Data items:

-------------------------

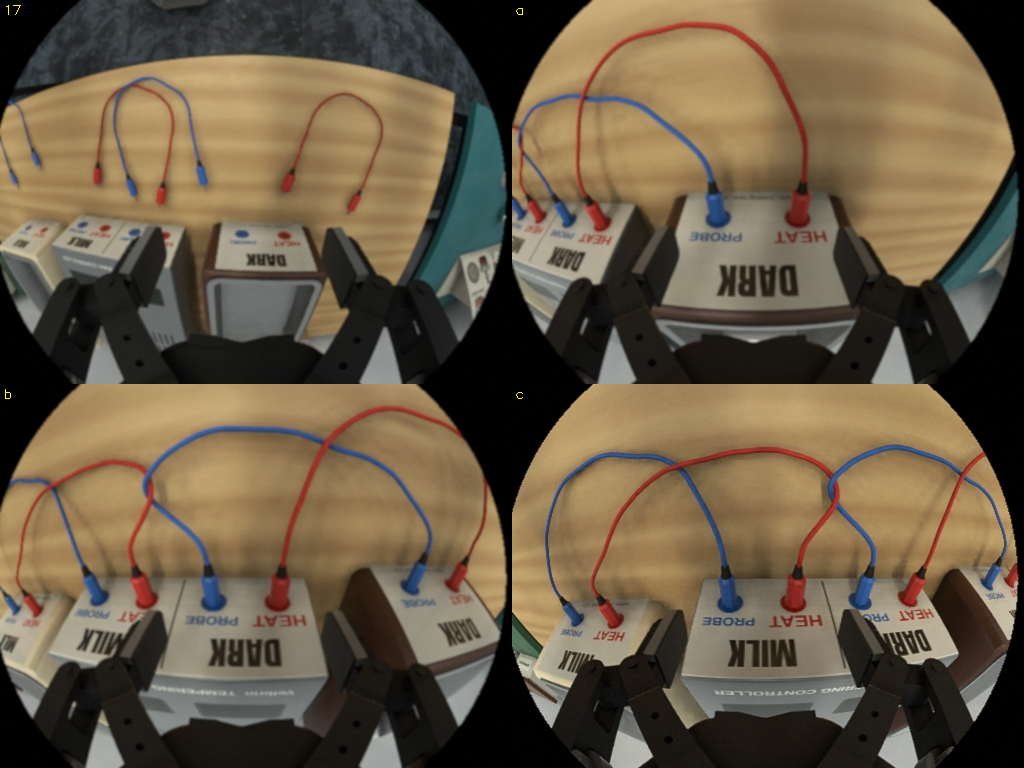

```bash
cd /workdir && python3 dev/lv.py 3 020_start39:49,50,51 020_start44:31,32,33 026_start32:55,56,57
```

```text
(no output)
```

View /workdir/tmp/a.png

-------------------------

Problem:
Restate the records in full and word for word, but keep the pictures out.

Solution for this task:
```bash
cd /workdir && python3 dev/lv.py 3 020_start39:49,50,51 020_start44:31,32,33 026_start32:55,56,57
```

```text
(no output)
```

View /workdir/tmp/a.png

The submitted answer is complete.